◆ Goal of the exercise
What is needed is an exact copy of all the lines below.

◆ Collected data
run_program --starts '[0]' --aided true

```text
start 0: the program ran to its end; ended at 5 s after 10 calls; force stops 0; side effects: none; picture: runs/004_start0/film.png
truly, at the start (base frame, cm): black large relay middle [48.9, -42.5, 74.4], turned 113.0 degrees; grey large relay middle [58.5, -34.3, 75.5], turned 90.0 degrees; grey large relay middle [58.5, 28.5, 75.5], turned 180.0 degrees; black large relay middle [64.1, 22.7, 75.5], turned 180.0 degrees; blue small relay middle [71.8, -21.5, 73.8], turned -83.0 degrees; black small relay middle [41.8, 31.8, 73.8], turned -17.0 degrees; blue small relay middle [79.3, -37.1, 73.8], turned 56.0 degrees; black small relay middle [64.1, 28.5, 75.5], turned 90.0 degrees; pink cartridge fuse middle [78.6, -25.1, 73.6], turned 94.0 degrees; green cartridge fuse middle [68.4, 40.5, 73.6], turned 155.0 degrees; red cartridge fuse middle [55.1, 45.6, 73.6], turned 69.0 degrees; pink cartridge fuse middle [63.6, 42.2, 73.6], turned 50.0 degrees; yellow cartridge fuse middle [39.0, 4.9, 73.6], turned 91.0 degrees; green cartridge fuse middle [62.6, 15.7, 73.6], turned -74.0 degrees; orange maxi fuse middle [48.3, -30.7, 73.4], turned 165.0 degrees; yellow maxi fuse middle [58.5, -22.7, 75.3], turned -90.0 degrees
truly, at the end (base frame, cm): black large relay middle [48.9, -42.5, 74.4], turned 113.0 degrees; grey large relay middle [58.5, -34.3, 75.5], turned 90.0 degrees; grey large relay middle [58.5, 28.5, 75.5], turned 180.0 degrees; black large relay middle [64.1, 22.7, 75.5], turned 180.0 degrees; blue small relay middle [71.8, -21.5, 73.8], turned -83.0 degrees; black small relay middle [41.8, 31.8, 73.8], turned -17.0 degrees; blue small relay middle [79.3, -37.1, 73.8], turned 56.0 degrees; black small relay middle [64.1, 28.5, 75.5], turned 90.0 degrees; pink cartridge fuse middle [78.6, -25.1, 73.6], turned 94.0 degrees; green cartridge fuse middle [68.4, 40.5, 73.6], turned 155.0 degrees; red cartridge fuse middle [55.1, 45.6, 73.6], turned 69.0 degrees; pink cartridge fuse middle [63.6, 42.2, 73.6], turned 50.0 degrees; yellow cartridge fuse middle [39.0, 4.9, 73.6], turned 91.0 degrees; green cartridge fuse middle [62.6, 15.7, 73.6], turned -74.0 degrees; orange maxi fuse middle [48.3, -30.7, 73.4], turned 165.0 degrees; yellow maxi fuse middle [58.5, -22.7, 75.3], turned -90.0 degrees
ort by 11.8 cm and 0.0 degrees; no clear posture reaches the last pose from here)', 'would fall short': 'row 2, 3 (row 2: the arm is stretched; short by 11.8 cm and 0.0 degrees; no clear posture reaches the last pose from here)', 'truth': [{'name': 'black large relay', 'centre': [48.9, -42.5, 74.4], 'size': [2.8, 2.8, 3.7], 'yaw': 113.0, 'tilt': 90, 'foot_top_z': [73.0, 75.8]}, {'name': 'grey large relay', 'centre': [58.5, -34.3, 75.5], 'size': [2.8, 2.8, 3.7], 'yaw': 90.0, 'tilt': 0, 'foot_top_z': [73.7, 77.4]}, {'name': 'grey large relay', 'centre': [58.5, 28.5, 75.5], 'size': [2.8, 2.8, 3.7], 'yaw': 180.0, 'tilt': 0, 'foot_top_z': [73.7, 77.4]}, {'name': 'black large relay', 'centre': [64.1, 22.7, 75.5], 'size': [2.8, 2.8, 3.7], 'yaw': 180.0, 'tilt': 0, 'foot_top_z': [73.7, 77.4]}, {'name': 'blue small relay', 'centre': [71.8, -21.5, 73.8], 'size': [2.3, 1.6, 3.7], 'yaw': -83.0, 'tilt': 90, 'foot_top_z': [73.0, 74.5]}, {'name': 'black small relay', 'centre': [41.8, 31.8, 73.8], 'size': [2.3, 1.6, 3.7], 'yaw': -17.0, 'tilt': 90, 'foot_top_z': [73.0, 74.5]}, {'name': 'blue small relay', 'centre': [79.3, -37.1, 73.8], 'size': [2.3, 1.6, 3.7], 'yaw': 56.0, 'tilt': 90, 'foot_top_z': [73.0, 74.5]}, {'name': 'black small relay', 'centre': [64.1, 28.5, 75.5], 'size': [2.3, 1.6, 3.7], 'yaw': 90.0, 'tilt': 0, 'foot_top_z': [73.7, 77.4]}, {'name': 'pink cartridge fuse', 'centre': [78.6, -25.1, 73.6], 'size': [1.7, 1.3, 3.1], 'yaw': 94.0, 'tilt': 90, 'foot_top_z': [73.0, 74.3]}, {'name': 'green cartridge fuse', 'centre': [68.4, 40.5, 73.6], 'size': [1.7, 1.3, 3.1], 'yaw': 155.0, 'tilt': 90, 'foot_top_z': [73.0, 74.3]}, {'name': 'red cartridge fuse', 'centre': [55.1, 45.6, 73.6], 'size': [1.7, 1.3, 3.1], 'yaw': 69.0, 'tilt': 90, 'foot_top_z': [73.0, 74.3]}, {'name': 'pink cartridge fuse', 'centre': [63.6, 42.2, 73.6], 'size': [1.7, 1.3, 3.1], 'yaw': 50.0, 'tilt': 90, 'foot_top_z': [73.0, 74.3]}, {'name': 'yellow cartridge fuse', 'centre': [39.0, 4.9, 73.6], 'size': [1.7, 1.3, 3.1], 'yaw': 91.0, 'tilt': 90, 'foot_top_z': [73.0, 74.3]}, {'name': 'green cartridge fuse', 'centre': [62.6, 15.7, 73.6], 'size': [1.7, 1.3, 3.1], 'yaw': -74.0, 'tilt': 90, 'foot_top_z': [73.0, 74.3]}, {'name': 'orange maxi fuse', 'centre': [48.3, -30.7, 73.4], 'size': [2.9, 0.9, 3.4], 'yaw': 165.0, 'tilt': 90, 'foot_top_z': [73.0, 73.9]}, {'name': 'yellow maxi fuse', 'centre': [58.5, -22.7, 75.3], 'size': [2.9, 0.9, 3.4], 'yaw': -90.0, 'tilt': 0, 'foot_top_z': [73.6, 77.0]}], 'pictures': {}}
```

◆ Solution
run_program --starts '[0]' --aided true

```text
start 0: the program ran to its end; ended at 5 s after 10 calls; force stops 0; side effects: none; picture: runs/004_start0/film.png
truly, at the start (base frame, cm): black large relay middle [48.9, -42.5, 74.4], turned 113.0 degrees; grey large relay middle [58.5, -34.3, 75.5], turned 90.0 degrees; grey large relay middle [58.5, 28.5, 75.5], turned 180.0 degrees; black large relay middle [64.1, 22.7, 75.5], turned 180.0 degrees; blue small relay middle [71.8, -21.5, 73.8], turned -83.0 degrees; black small relay middle [41.8, 31.8, 73.8], turned -17.0 degrees; blue small relay middle [79.3, -37.1, 73.8], turned 56.0 degrees; black small relay middle [64.1, 28.5, 75.5], turned 90.0 degrees; pink cartridge fuse middle [78.6, -25.1, 73.6], turned 94.0 degrees; green cartridge fuse middle [68.4, 40.5, 73.6], turned 155.0 degrees; red cartridge fuse middle [55.1, 45.6, 73.6], turned 69.0 degrees; pink cartridge fuse middle [63.6, 42.2, 73.6], turned 50.0 degrees; yellow cartridge fuse middle [39.0, 4.9, 73.6], turned 91.0 degrees; green cartridge fuse middle [62.6, 15.7, 73.6], turned -74.0 degrees; orange maxi fuse middle [48.3, -30.7, 73.4], turned 165.0 degrees; yellow maxi fuse middle [58.5, -22.7, 75.3], turned -90.0 degrees
truly, at the end (base frame, cm): black large relay middle [48.9, -42.5, 74.4], turned 113.0 degrees; grey large relay middle [58.5, -34.3, 75.5], turned 90.0 degrees; grey large relay middle [58.5, 28.5, 75.5], turned 180.0 degrees; black large relay middle [64.1, 22.7, 75.5], turned 180.0 degrees; blue small relay middle [71.8, -21.5, 73.8], turned -83.0 degrees; black small relay middle [41.8, 31.8, 73.8], turned -17.0 degrees; blue small relay middle [79.3, -37.1, 73.8], turned 56.0 degrees; black small relay middle [64.1, 28.5, 75.5], turned 90.0 degrees; pink cartridge fuse middle [78.6, -25.1, 73.6], turned 94.0 degrees; green cartridge fuse middle [68.4, 40.5, 73.6], turned 155.0 degrees; red cartridge fuse middle [55.1, 45.6, 73.6], turned 69.0 degrees; pink cartridge fuse middle [63.6, 42.2, 73.6], turned 50.0 degrees; yellow cartridge fuse middle [39.0, 4.9, 73.6], turned 91.0 degrees; green cartridge fuse middle [62.6, 15.7, 73.6], turned -74.0 degrees; orange maxi fuse middle [48.3, -30.7, 73.4], turned 165.0 degrees; yellow maxi fuse middle [58.5, -22.7, 75.3], turned -90.0 degrees
ort by 11.8 cm and 0.0 degrees; no clear posture reaches the last pose from here)', 'would fall short': 'row 2, 3 (row 2: the arm is stretched; short by 11.8 cm and 0.0 degrees; no clear posture reaches the last pose from here)', 'truth': [{'name': 'black large relay', 'centre': [48.9, -42.5, 74.4], 'size': [2.8, 2.8, 3.7], 'yaw': 113.0, 'tilt': 90, 'foot_top_z': [73.0, 75.8]}, {'name': 'grey large relay', 'centre': [58.5, -34.3, 75.5], 'size': [2.8, 2.8, 3.7], 'yaw': 90.0, 'tilt': 0, 'foot_top_z': [73.7, 77.4]}, {'name': 'grey large relay', 'centre': [58.5, 28.5, 75.5], 'size': [2.8, 2.8, 3.7], 'yaw': 180.0, 'tilt': 0, 'foot_top_z': [73.7, 77.4]}, {'name': 'black large relay', 'centre': [64.1, 22.7, 75.5], 'size': [2.8, 2.8, 3.7], 'yaw': 180.0, 'tilt': 0, 'foot_top_z': [73.7, 77.4]}, {'name': 'blue small relay', 'centre': [71.8, -21.5, 73.8], 'size': [2.3, 1.6, 3.7], 'yaw': -83.0, 'tilt': 90, 'foot_top_z': [73.0, 74.5]}, {'name': 'black small relay', 'centre': [41.8, 31.8, 73.8], 'size': [2.3, 1.6, 3.7], 'yaw': -17.0, 'tilt': 90, 'foot_top_z': [73.0, 74.5]}, {'name': 'blue small relay', 'centre': [79.3, -37.1, 73.8], 'size': [2.3, 1.6, 3.7], 'yaw': 56.0, 'tilt': 90, 'foot_top_z': [73.0, 74.5]}, {'name': 'black small relay', 'centre': [64.1, 28.5, 75.5], 'size': [2.3, 1.6, 3.7], 'yaw': 90.0, 'tilt': 0, 'foot_top_z': [73.7, 77.4]}, {'name': 'pink cartridge fuse', 'centre': [78.6, -25.1, 73.6], 'size': [1.7, 1.3, 3.1], 'yaw': 94.0, 'tilt': 90, 'foot_top_z': [73.0, 74.3]}, {'name': 'green cartridge fuse', 'centre': [68.4, 40.5, 73.6], 'size': [1.7, 1.3, 3.1], 'yaw': 155.0, 'tilt': 90, 'foot_top_z': [73.0, 74.3]}, {'name': 'red cartridge fuse', 'centre': [55.1, 45.6, 73.6], 'size': [1.7, 1.3, 3.1], 'yaw': 69.0, 'tilt': 90, 'foot_top_z': [73.0, 74.3]}, {'name': 'pink cartridge fuse', 'centre': [63.6, 42.2, 73.6], 'size': [1.7, 1.3, 3.1], 'yaw': 50.0, 'tilt': 90, 'foot_top_z': [73.0, 74.3]}, {'name': 'yellow cartridge fuse', 'centre': [39.0, 4.9, 73.6], 'size': [1.7, 1.3, 3.1], 'yaw': 91.0, 'tilt': 90, 'foot_top_z': [73.0, 74.3]}, {'name': 'green cartridge fuse', 'centre': [62.6, 15.7, 73.6], 'size': [1.7, 1.3, 3.1], 'yaw': -74.0, 'tilt': 90, 'foot_top_z': [73.0, 74.3]}, {'name': 'orange maxi fuse', 'centre': [48.3, -30.7, 73.4], 'size': [2.9, 0.9, 3.4], 'yaw': 165.0, 'tilt': 90, 'foot_top_z': [73.0, 73.9]}, {'name': 'yellow maxi fuse', 'centre': [58.5, -22.7, 75.3], 'size': [2.9, 0.9, 3.4], 'yaw': -90.0, 'tilt': 0, 'foot_top_z': [73.6, 77.0]}], 'pictures': {}}
```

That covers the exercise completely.